- Directed by: Shane Belcourt
- Screenplay by: Tanya Talaga Shane Belcourt
- Produced by: Tanya Talaga Stuart Coxe Geoff Siskind Jordan Huffman Kirsten Scollie
- Starring: Tyler Cameron
- Cinematography: Sean Stiller Jon Elliott Rodrigo Michelangeli
- Edited by: Vitold Vidic
- Music by: Tom Wilson Thompson Wilson
- Production company: Makwa Creative
- Distributed by: Antica Productions
- Release date: September 10, 2025 (TIFF);
- Running time: 83 minutes
- Country: Canada
- Languages: English Anishinaabemowin

= Ni-Naadamaadiz: Red Power Rising =

Ni-Naadamaadiz: Red Power Rising is a Canadian documentary film, directed by Shane Belcourt and released in 2025. The film recounts the story of an activist group who occupied Anicinabe Park in Kenora, Ontario, for 38 days in 1974 to protest the legal and social state of First Nations in Canada, spawning a further wave of indigenous activism that included a protest on Parliament Hill and influencing the American Indian Movement in the United States.

==Production and release==
Journalist and writer Tanya Talaga was also involved in the film as a writer and producer.
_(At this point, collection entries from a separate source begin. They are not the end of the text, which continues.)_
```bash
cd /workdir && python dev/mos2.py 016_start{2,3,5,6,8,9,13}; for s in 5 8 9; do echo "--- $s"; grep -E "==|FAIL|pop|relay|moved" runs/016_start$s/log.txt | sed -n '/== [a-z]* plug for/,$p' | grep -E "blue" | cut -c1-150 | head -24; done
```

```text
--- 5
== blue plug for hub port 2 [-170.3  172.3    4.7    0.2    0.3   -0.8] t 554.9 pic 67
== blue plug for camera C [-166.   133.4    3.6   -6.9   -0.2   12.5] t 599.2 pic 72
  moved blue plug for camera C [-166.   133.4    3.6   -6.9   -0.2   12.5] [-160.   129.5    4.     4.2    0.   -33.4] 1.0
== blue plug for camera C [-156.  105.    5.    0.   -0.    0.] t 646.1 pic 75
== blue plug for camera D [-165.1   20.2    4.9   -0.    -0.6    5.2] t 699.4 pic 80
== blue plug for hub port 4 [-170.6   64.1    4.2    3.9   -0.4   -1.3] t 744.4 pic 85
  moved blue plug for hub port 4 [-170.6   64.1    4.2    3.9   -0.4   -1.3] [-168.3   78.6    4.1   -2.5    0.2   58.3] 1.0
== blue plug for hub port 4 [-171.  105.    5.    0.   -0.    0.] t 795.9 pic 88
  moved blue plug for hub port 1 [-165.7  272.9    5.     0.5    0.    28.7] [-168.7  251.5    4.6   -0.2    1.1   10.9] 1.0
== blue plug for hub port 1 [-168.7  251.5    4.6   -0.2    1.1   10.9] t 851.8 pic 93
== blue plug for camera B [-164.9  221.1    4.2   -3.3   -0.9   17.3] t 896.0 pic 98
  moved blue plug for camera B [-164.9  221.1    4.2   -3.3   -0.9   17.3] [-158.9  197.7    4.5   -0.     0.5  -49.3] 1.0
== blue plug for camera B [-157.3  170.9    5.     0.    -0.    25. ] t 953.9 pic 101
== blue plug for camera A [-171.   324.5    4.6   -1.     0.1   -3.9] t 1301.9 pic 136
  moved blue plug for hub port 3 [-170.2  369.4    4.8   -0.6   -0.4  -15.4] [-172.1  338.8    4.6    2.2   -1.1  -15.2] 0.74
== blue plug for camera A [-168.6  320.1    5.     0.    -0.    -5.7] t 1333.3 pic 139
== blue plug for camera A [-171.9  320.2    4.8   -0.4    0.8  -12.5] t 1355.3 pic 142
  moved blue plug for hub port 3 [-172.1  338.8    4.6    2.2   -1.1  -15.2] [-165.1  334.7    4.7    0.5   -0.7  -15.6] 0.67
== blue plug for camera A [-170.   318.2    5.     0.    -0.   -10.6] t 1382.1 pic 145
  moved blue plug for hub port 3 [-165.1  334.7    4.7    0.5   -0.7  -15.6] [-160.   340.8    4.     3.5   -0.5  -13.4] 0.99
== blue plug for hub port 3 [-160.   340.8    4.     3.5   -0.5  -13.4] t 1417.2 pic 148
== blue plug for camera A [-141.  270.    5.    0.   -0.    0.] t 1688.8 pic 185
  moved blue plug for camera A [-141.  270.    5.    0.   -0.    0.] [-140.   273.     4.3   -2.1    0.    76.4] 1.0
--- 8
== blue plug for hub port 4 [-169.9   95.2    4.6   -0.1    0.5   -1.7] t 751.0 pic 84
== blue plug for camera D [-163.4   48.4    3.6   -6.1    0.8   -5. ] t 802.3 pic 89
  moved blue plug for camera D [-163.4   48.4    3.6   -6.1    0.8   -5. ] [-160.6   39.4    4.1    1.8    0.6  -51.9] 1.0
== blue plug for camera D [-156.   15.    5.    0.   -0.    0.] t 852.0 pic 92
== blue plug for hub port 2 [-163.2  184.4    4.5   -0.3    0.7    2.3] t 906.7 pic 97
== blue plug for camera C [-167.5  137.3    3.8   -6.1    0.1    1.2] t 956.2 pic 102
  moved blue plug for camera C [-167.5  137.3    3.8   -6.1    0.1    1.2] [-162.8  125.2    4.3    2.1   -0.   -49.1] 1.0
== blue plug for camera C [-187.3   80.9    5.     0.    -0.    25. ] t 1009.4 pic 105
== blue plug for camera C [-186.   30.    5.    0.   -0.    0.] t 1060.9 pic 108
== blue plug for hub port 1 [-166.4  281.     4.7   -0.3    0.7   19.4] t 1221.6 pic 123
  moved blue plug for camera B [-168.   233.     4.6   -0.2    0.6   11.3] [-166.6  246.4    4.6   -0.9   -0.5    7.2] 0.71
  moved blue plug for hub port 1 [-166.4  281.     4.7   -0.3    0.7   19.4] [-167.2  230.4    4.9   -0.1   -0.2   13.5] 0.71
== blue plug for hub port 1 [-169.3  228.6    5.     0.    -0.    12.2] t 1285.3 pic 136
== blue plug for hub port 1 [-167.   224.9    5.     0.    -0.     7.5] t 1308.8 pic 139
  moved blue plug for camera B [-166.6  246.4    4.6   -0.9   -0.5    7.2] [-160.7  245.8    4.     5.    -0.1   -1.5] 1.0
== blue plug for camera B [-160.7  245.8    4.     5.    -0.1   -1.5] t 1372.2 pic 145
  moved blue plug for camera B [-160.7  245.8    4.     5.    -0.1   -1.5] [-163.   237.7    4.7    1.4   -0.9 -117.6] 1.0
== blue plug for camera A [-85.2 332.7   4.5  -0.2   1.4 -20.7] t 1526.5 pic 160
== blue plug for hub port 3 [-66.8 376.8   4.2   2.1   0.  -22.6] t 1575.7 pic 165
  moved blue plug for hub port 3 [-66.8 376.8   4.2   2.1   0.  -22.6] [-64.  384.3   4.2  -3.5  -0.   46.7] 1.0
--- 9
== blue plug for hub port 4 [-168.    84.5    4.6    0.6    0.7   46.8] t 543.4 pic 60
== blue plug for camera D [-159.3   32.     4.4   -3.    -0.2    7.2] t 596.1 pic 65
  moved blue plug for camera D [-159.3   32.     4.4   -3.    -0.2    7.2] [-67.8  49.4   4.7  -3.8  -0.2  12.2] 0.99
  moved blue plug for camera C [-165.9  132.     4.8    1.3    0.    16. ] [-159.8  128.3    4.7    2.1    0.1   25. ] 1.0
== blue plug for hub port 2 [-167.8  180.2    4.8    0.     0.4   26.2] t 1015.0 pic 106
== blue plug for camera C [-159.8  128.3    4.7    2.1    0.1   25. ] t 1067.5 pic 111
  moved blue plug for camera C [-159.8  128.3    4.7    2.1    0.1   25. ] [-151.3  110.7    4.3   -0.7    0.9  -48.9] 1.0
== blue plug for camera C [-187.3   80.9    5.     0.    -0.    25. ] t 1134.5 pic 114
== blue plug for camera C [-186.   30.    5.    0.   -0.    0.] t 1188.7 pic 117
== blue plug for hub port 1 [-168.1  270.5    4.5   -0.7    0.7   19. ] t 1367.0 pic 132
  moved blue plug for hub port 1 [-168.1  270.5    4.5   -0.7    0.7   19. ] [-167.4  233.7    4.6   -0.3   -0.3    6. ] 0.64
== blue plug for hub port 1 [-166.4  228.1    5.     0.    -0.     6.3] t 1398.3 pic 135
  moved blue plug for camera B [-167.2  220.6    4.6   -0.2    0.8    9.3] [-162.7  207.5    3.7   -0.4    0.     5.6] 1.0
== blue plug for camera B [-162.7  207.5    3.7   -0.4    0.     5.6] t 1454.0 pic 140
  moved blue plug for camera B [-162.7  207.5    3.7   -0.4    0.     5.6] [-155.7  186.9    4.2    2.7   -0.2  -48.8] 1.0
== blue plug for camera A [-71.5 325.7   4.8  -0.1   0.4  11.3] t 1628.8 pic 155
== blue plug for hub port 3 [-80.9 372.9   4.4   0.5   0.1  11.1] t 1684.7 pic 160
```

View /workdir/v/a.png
The film is told largely through the eyes of Tyler Cameron, the son of protest leader Louie Cameron.

Music for the film was composed by Tom Wilson and his son Thompson Wilson, under the band name Tehohàhake.

The film premiered at the 2025 Toronto International Film Festival.

==Critical response==
Courtney Small of Point of View wrote that "Rightfully giving Cameron and the other protesters the praise they deserve, Ni-Naadamaadiz: Red Power Rising is a moving celebration of the unbreakable nature of the Indigenous spirit. Belcourt’s film highlights why it is important to keep these stories, and those who lived to tell it, at the forefront of Canada’s history."